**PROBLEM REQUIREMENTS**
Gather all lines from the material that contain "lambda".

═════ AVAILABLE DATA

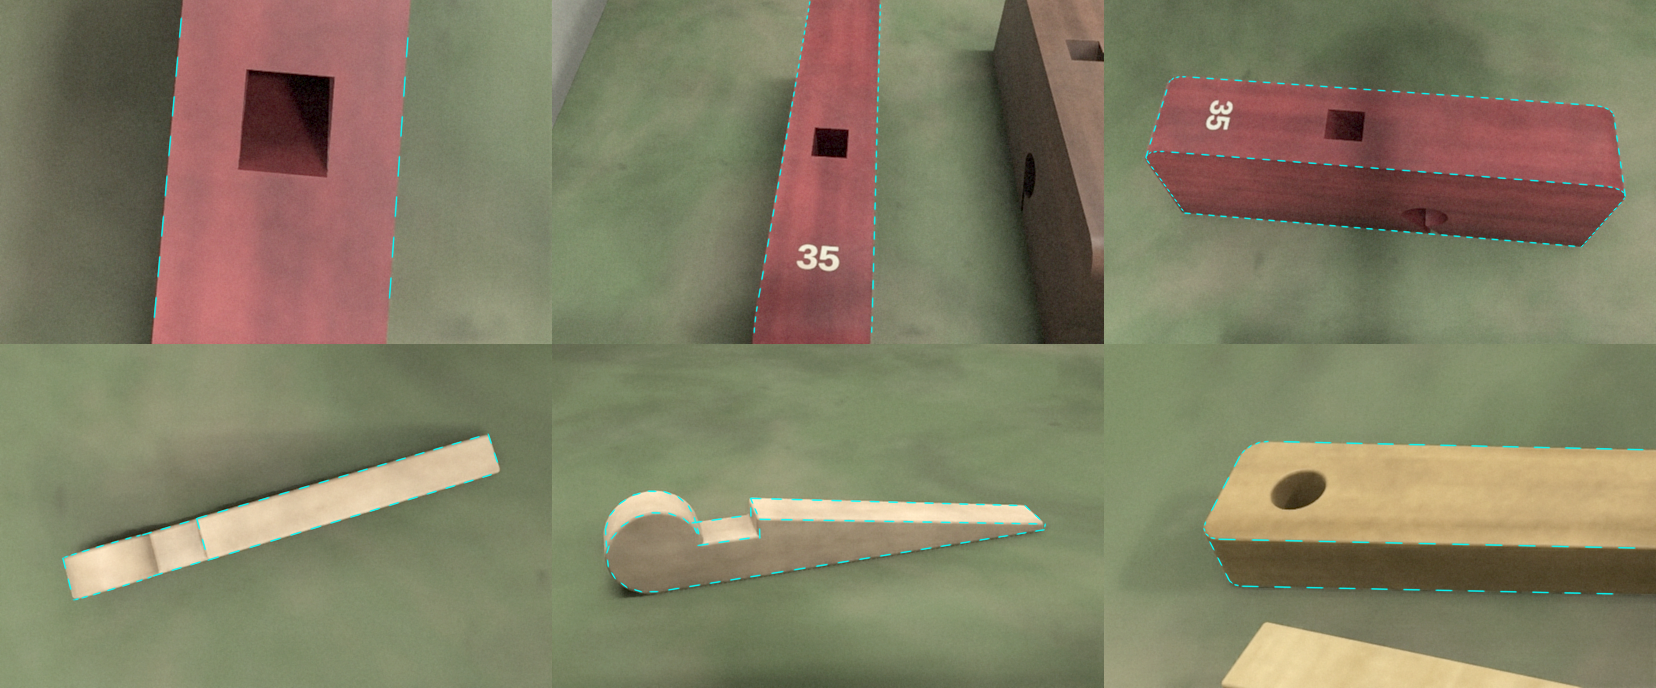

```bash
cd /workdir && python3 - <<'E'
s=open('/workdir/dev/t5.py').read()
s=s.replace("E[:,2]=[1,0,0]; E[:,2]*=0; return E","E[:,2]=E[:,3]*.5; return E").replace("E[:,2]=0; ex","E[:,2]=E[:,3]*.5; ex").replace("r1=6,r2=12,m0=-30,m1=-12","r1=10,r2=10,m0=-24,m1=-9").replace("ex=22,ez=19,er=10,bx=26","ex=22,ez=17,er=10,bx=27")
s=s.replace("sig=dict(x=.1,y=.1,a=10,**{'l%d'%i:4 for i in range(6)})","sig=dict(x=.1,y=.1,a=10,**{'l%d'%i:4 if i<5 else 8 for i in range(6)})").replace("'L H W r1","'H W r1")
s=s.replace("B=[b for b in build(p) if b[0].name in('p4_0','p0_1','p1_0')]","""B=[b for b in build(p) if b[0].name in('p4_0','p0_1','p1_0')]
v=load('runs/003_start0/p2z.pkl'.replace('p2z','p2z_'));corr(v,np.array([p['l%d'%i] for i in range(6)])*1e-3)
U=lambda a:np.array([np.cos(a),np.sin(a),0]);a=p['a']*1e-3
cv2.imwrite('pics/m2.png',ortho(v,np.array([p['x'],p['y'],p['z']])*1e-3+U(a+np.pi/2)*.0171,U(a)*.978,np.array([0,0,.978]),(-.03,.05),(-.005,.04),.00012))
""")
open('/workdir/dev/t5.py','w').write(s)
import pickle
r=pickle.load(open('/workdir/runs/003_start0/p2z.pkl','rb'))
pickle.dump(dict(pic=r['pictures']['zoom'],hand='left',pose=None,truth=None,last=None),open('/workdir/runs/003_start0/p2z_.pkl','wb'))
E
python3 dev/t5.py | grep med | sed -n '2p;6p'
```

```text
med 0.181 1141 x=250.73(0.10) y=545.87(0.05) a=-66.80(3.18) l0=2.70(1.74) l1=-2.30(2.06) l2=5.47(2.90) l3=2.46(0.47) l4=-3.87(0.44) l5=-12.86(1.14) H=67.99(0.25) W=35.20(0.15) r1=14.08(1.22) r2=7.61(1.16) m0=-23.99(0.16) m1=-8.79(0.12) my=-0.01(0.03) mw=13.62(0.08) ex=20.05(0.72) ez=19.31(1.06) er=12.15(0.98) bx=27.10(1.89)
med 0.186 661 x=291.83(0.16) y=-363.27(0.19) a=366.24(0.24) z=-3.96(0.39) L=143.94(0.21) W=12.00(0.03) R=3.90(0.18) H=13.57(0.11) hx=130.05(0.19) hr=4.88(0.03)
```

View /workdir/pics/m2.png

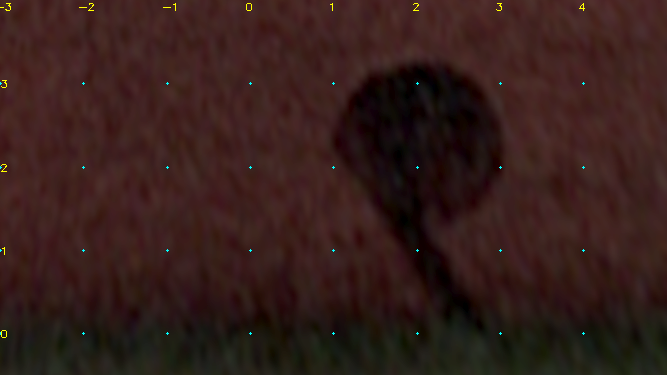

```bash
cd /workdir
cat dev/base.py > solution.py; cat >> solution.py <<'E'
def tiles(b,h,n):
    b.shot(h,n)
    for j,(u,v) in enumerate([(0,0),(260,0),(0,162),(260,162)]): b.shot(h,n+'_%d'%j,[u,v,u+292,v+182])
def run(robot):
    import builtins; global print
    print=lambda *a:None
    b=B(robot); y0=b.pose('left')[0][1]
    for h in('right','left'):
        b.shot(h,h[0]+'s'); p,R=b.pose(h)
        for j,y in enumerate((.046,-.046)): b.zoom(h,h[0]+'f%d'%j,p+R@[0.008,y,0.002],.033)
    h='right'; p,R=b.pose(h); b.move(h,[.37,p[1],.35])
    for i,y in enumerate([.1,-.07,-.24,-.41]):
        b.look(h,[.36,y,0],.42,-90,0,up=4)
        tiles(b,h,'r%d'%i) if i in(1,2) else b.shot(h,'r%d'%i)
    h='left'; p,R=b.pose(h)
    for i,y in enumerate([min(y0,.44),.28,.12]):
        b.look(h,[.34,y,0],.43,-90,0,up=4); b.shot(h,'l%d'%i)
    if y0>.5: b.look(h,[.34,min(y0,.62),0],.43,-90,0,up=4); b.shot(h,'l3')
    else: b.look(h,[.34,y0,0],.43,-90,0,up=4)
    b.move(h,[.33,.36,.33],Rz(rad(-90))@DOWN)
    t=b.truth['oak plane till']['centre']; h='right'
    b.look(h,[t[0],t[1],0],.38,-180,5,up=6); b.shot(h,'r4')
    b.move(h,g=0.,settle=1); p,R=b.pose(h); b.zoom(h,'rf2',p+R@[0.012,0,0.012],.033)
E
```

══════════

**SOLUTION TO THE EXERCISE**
U=lambda a:np.array([np.cos(a),np.sin(a),0]);a=p['a']*1e-3
    print=lambda *a:None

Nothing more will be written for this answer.